PORTLAND — The city of Portland is hosting its first 10-day festival to celebrate the LGBTQ community and equality in Maine.

Organizers of Pride Portland kicked off festivities with a rally and press conference at Portland City Hall. The group was able to raise more than $40,000 dollars over the past four months for the 22 events they are hosting, which include dances, a 5K race, various socials, the Southern Maine Pride Parade and many other events.

Chris O’Connor, a co-chair of Pride Portland, said the festival began with a small group of people talking about ways to celebrate, but it quickly evolved and grew faster than he ever thought it would.

“We had faith that people were ready for something new, but weren’t expecting something as big as a 10-day festival,” O’Connor said. “Everyone has been so supportive, and I’m really excited to see how things go.”

“We are really only able to do this because of all of the incredible volunteers who have come out to help,” co-chair Jill Barkley said.

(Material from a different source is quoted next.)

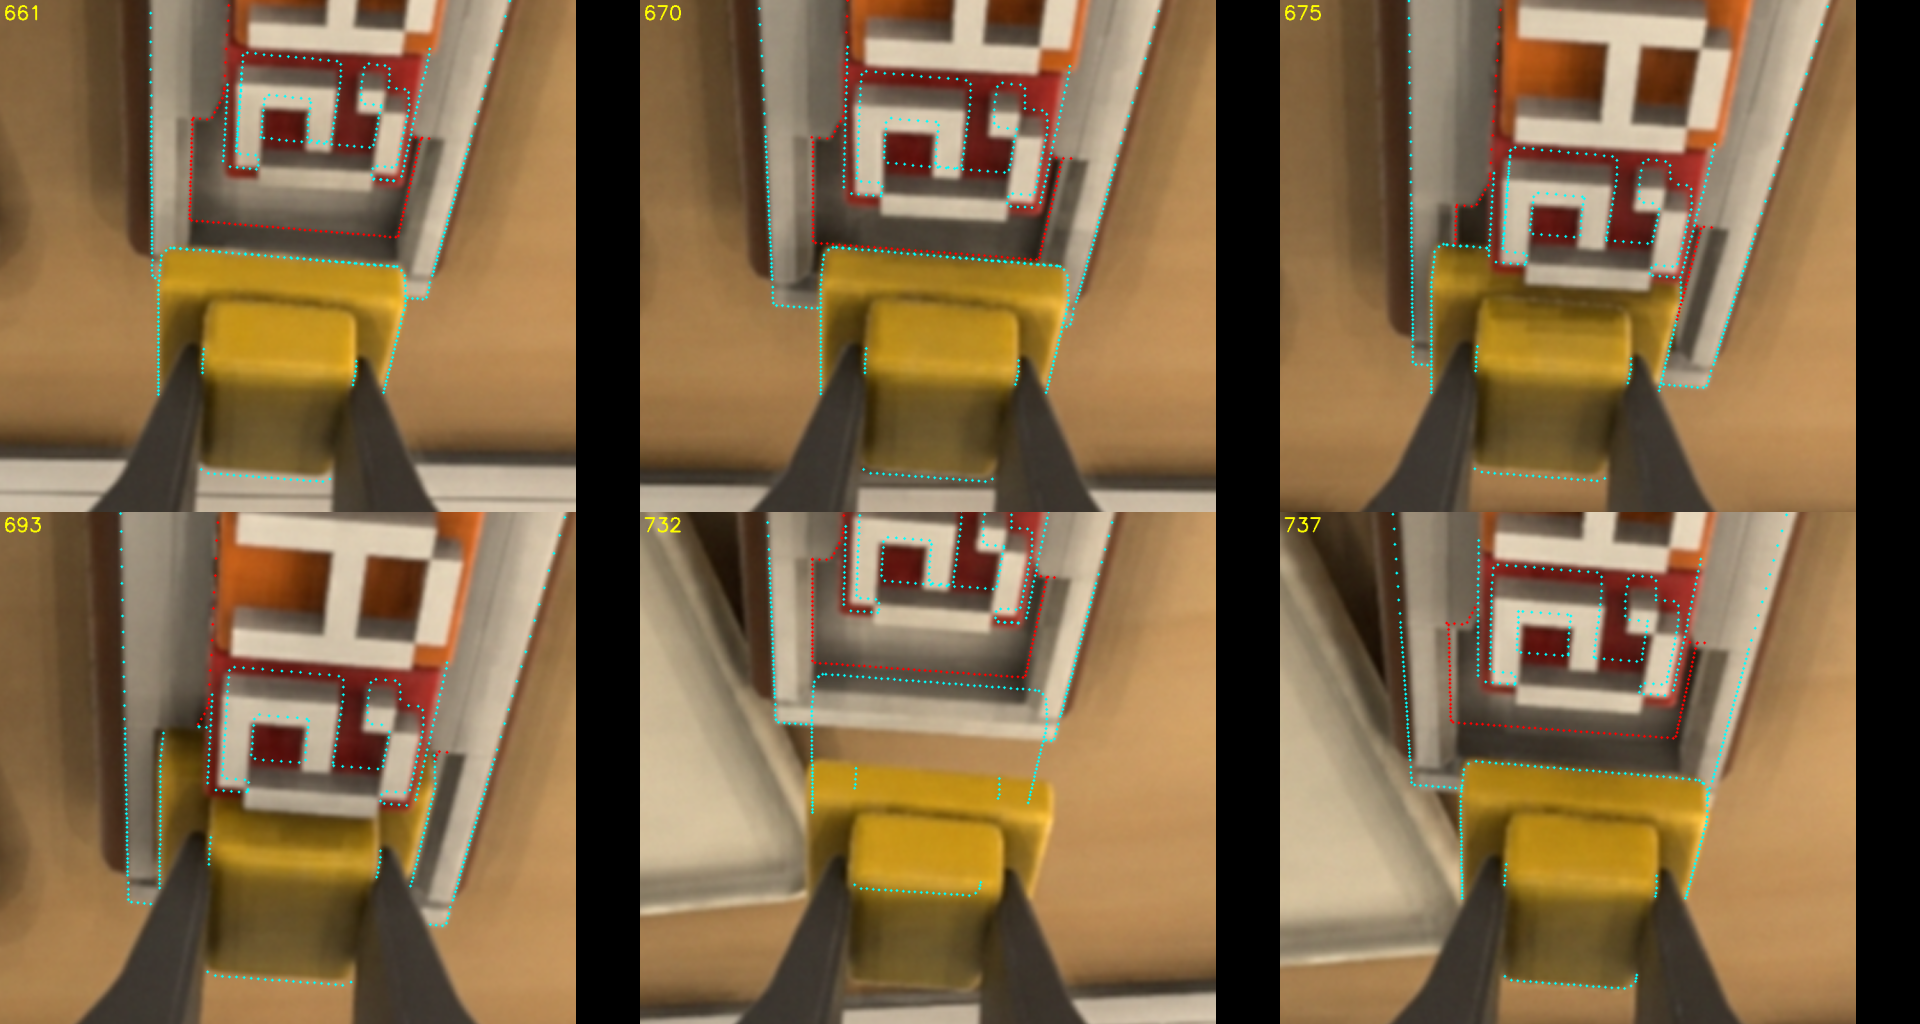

Barkley said Pride Portland saw regular growth in volunteers since the planning began in late January; more than 60 people contributed to the planning in one way or another.


“The community is so invested in this,” O’Connor said. “We’re so grateful for all the support we’ve had all the way.”

The festival had numerous sponsors, including The Inn on Peaks Island, TD Bank, State Theatre, Port City Music Hall, Coffee by Design, Bank of America and the Mike Michaud for Governor campaign. According to Barkley, the group wouldn’t have been able to gain so much support without the help of its nonprofit sponsor, Equality Maine, an organization that works to secure full equality for lesbian, gay, bisexual and transgender people in Maine.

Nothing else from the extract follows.